With regard to all the other parameters, only interleukin-6 showed a significant difference between non-anemic and anemic patients, with significantly higher values in the anemic group (P<0.05). This difference was even more pronounced at the later time-point (P<0.01).

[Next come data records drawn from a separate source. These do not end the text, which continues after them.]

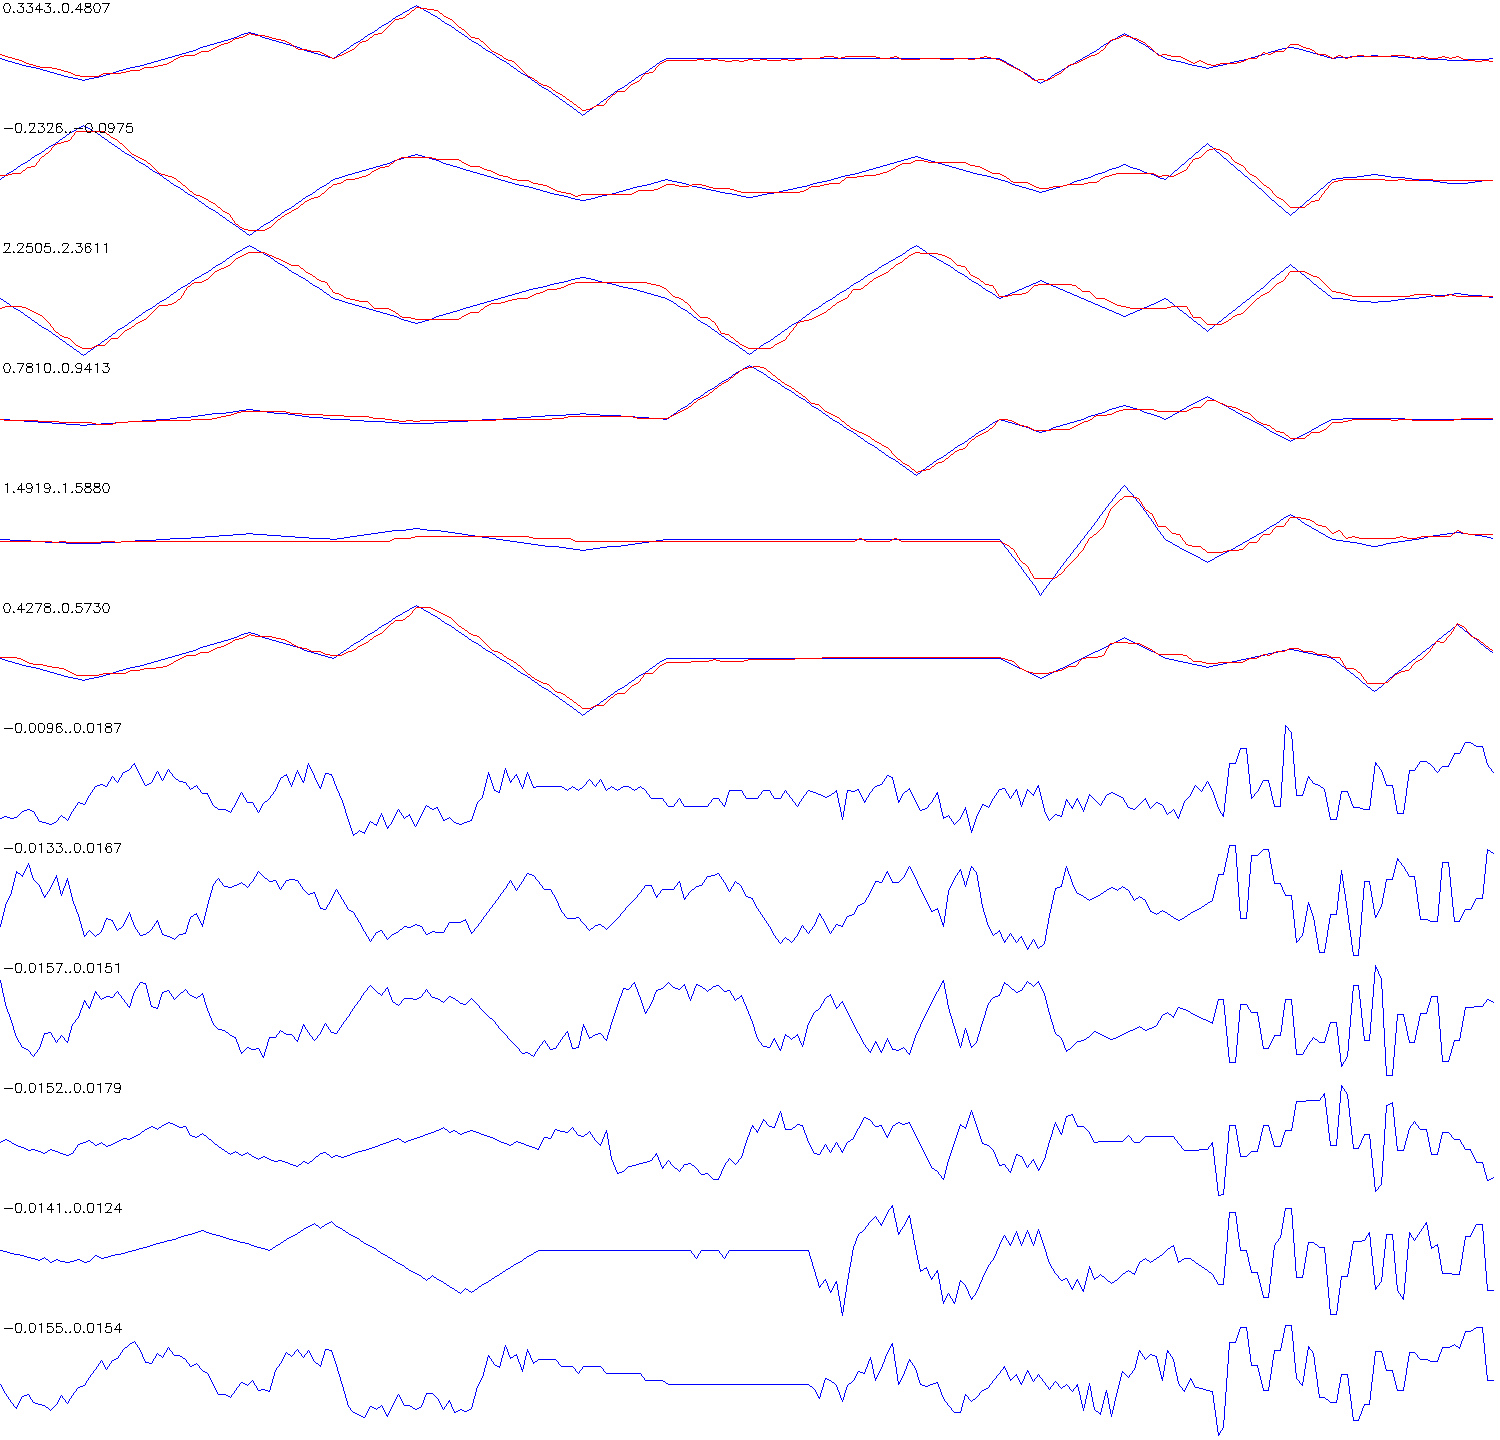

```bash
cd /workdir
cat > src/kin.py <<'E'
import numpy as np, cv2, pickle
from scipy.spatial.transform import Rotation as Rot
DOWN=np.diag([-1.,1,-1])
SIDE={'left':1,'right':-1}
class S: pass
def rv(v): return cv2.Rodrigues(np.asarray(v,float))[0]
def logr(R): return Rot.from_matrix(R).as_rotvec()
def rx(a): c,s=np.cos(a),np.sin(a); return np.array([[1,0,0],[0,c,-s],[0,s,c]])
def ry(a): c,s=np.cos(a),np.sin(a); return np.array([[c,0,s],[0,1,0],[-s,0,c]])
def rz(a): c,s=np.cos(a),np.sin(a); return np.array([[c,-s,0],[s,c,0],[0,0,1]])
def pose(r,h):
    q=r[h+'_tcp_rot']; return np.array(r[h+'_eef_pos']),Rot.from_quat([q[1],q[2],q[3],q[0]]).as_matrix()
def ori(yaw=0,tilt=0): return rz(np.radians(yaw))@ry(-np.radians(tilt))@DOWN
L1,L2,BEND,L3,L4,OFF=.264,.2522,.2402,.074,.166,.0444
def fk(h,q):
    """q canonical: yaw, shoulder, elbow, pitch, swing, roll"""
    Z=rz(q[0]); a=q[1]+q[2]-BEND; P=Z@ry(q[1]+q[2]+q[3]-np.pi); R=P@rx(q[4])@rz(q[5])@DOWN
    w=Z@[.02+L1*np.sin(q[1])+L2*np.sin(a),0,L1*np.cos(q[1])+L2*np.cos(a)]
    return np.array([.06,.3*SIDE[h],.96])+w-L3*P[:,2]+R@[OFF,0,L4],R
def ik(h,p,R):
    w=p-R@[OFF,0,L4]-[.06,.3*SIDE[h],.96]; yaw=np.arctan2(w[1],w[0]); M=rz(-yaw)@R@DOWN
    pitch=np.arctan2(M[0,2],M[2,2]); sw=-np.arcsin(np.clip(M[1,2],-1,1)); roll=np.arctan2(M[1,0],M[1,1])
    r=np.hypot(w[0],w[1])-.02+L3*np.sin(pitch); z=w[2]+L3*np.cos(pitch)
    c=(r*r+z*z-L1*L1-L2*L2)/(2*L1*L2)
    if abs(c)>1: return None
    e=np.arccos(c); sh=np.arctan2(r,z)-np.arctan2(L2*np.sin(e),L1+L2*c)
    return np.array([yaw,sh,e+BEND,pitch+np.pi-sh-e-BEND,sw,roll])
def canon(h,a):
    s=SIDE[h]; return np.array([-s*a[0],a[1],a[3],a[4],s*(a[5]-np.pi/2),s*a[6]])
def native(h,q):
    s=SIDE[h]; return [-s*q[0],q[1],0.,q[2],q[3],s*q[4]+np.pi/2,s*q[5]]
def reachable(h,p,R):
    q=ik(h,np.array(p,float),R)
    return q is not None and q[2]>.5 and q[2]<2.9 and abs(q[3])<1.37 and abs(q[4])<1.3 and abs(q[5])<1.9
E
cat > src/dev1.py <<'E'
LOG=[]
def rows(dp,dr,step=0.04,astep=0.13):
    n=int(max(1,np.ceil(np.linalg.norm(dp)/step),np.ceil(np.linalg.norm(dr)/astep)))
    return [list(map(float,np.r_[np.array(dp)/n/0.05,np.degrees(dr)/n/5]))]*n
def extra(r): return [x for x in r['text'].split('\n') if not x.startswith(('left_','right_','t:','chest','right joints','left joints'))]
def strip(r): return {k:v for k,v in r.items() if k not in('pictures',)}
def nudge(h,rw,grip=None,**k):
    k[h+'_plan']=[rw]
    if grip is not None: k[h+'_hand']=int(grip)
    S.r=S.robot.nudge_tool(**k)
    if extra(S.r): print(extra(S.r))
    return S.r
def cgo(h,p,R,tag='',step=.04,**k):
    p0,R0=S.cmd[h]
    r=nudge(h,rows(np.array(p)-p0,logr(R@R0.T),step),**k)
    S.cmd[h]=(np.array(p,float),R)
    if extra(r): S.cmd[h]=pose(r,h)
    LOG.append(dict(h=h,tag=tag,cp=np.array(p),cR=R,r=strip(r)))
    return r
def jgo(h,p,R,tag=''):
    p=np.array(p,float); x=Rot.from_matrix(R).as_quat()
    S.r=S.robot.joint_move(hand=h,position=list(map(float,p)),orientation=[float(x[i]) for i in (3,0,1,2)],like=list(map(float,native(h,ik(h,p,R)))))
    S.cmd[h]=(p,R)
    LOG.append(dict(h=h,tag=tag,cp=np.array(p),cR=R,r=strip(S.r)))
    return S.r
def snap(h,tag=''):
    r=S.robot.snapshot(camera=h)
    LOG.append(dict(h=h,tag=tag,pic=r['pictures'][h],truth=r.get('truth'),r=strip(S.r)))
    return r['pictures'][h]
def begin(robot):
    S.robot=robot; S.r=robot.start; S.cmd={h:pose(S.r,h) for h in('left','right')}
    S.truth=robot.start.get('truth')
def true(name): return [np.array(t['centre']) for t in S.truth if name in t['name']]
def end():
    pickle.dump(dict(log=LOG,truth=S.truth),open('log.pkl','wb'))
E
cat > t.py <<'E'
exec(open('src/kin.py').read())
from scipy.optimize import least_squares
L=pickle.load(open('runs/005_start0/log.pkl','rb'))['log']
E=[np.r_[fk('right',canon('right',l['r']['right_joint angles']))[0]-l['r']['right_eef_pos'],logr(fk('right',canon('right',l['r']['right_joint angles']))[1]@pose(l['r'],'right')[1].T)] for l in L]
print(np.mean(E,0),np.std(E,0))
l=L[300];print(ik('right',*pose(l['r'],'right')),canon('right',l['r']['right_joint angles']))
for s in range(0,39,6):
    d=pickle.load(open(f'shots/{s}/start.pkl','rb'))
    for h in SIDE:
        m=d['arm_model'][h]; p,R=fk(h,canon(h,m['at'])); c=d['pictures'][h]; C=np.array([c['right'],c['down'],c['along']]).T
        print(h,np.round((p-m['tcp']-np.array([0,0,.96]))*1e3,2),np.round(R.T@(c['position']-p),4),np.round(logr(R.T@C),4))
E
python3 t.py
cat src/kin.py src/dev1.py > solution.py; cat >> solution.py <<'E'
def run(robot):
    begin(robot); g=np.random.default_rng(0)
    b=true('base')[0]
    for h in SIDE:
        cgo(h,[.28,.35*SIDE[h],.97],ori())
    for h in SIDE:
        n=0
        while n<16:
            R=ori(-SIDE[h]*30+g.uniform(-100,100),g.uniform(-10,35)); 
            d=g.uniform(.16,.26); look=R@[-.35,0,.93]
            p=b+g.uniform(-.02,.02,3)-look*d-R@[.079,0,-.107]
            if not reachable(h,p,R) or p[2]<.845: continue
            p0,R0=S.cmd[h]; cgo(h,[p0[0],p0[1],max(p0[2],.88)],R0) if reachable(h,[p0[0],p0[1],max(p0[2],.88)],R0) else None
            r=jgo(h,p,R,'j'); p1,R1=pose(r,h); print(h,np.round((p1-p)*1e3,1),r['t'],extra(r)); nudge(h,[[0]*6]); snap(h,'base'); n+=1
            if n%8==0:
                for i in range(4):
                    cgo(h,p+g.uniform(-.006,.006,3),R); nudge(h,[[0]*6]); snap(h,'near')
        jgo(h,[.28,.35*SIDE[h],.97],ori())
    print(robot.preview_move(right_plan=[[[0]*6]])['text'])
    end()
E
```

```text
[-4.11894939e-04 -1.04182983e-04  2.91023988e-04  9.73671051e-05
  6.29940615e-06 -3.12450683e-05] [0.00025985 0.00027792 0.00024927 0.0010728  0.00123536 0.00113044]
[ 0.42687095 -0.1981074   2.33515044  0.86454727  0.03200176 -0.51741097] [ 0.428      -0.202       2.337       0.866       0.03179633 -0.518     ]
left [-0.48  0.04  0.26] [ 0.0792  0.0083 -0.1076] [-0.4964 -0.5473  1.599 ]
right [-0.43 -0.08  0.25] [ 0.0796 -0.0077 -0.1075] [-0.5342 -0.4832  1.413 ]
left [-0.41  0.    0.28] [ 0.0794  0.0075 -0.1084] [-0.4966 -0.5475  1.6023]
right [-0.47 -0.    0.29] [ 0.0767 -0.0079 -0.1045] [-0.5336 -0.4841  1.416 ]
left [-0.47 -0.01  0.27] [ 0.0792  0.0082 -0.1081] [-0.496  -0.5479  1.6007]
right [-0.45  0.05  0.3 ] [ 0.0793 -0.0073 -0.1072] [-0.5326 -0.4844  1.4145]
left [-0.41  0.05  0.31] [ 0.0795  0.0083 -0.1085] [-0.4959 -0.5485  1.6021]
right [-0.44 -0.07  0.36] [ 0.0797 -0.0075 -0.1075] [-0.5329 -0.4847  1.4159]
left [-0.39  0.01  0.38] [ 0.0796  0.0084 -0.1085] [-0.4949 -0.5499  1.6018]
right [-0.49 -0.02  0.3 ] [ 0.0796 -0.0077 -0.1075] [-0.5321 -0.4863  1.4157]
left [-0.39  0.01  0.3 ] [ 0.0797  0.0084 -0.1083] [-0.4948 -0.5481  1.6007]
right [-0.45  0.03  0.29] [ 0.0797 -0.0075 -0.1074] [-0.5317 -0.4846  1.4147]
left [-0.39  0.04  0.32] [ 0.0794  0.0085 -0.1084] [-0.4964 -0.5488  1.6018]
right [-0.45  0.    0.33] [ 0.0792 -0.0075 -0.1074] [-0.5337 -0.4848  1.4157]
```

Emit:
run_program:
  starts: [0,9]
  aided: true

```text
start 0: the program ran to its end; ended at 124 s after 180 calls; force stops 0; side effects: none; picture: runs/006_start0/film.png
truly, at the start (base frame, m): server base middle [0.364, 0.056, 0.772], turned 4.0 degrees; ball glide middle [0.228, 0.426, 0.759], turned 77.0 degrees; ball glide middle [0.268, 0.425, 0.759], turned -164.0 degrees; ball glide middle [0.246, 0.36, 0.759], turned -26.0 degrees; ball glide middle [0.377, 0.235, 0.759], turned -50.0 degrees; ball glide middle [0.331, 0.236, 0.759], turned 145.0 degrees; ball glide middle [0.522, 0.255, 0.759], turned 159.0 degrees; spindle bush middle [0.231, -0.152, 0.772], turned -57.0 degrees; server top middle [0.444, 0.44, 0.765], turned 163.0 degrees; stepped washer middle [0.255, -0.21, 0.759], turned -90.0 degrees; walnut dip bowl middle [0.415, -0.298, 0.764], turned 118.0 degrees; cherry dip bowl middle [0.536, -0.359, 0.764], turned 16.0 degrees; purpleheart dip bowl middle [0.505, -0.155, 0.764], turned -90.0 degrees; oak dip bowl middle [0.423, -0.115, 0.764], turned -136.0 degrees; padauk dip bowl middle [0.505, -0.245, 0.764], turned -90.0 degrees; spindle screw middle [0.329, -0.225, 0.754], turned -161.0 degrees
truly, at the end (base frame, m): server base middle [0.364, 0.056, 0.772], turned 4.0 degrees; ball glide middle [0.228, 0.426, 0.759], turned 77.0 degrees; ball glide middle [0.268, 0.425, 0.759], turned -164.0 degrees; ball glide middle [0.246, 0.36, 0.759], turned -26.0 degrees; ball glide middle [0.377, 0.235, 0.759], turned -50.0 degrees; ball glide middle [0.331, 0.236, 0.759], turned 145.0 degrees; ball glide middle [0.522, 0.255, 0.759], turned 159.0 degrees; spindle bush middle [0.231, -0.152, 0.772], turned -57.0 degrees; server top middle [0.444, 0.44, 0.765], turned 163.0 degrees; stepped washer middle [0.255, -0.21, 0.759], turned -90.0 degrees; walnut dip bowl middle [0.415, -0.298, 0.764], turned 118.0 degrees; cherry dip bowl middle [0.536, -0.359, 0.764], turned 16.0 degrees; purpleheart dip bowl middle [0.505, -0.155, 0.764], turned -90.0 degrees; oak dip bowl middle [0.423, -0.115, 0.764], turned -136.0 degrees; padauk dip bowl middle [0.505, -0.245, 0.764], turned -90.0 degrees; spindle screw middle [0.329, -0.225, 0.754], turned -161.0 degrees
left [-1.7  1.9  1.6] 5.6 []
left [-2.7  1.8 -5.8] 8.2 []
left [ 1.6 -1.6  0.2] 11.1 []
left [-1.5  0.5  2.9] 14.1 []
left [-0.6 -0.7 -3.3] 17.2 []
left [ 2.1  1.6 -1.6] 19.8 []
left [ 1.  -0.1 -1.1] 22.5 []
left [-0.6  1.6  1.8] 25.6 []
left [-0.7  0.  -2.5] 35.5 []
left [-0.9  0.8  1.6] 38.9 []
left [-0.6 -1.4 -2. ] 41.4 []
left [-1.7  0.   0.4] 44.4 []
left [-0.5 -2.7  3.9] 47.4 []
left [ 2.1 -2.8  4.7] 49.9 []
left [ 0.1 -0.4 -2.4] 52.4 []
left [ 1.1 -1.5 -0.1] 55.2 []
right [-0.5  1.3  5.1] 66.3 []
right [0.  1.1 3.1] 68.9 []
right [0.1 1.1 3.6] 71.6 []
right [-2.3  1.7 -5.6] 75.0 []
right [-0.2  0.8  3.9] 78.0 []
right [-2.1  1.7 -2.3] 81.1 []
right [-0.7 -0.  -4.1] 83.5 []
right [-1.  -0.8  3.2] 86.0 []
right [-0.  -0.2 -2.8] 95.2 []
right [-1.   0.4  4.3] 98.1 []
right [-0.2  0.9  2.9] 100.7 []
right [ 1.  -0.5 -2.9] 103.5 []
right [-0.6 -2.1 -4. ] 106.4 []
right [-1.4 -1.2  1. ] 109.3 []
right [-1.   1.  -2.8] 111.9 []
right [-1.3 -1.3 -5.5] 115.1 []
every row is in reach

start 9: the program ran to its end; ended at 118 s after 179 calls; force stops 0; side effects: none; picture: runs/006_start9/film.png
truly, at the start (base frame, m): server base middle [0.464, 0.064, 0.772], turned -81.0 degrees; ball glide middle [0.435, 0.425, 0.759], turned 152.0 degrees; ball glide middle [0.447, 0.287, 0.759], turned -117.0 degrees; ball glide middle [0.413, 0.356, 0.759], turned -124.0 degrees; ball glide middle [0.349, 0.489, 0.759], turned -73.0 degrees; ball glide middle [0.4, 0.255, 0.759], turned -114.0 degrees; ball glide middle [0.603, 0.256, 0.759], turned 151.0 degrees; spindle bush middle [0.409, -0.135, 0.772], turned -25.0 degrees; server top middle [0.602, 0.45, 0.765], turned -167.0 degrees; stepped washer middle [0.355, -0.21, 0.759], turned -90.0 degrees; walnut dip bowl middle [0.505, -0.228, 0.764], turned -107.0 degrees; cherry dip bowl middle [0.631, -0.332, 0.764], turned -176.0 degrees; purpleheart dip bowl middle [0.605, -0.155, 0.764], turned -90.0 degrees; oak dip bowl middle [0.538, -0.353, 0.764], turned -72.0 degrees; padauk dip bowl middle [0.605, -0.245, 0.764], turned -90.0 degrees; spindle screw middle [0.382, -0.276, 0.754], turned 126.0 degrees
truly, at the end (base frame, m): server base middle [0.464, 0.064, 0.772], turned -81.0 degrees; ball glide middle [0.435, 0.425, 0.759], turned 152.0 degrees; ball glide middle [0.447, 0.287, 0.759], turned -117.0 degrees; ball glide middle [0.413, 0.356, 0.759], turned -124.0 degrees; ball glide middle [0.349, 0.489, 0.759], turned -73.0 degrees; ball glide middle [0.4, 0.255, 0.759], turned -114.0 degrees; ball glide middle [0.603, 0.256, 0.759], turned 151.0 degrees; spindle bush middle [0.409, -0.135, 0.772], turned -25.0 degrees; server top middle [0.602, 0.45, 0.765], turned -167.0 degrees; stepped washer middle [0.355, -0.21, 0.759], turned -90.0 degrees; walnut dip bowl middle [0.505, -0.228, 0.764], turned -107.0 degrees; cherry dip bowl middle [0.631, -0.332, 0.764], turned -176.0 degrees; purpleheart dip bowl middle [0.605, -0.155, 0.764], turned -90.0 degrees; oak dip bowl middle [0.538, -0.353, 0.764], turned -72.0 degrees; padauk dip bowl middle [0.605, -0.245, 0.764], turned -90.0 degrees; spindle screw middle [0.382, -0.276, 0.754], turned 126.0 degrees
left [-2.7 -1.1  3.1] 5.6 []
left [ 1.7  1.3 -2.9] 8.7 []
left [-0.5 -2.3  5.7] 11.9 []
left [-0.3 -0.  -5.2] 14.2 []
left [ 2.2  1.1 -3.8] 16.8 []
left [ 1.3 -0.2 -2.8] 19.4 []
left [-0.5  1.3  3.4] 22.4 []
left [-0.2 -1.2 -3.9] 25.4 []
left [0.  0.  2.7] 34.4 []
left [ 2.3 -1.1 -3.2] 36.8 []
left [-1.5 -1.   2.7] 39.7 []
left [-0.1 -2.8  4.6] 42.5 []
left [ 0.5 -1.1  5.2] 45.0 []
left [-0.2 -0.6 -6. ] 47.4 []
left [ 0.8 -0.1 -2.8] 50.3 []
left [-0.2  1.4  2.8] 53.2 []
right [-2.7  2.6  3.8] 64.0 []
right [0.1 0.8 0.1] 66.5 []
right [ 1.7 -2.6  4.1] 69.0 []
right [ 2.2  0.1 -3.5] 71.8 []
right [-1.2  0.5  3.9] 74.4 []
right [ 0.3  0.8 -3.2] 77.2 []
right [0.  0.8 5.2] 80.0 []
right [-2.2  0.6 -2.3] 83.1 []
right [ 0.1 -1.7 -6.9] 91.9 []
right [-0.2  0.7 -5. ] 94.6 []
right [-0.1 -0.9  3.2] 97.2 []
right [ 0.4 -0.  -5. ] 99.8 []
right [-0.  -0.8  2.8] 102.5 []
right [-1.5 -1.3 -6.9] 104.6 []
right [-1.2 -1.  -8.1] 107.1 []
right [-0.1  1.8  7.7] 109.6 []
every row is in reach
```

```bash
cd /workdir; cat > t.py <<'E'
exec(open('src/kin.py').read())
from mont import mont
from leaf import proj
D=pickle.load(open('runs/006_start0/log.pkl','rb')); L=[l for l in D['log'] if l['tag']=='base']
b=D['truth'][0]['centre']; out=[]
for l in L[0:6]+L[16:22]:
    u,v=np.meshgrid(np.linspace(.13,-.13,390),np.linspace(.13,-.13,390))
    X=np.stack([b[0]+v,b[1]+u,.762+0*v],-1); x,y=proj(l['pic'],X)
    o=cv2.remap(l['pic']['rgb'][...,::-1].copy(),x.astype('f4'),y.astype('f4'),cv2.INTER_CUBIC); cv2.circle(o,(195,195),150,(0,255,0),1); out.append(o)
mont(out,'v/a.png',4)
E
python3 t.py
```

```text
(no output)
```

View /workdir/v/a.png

3.2.1 Relationship between different stages of COVID-19 and laboratory parameters

In a second step, all patients at the two-time points were grouped according to their severity of diseases in moderate (Group 1) and severe (Group 2) (Tables 3 and 4) to assess the ability of different parameters to distinguish COVID-19 severity. The grouping was based on the above-described criteria in the Method section. On both time points, 35 of the patients were classified as moderate and 19 as severe.

Table 3

Complete blood count and other hematological analysis based on COVID-19 severity (< 5 days).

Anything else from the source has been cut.